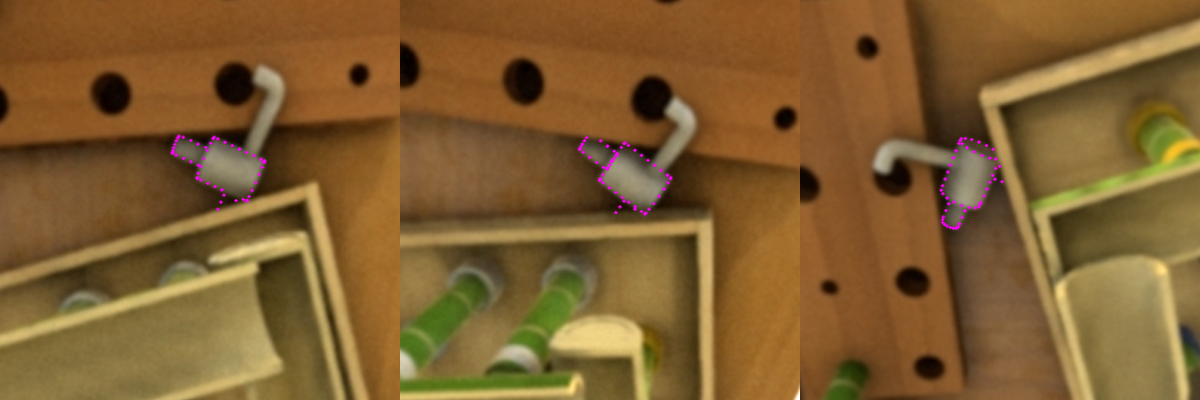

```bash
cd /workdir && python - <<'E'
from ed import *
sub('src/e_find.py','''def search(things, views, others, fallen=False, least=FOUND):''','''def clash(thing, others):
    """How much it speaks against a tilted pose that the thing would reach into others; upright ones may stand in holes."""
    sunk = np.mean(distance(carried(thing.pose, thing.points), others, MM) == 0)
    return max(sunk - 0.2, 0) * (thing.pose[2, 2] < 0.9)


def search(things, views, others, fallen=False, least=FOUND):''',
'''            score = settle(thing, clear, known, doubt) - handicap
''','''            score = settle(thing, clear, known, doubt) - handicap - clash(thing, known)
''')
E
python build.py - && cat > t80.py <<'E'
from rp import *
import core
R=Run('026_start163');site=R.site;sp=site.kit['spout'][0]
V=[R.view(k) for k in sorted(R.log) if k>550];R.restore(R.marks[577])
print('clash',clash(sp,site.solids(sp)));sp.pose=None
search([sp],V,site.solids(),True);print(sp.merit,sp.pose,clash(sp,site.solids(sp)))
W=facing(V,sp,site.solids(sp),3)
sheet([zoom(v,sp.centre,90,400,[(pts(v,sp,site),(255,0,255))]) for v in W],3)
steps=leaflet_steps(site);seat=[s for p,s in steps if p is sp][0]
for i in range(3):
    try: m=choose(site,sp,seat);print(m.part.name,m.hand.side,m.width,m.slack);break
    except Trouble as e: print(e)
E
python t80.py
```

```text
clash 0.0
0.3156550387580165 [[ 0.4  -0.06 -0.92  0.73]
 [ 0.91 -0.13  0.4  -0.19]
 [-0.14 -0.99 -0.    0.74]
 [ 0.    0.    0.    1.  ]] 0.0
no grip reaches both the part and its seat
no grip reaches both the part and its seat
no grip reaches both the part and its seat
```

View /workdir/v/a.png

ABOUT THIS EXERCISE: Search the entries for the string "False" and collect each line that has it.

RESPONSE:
sub('src/e_find.py','''def search(things, views, others, fallen=False, least=FOUND):''','''def clash(thing, others):
def search(things, views, others, fallen=False, least=FOUND):''',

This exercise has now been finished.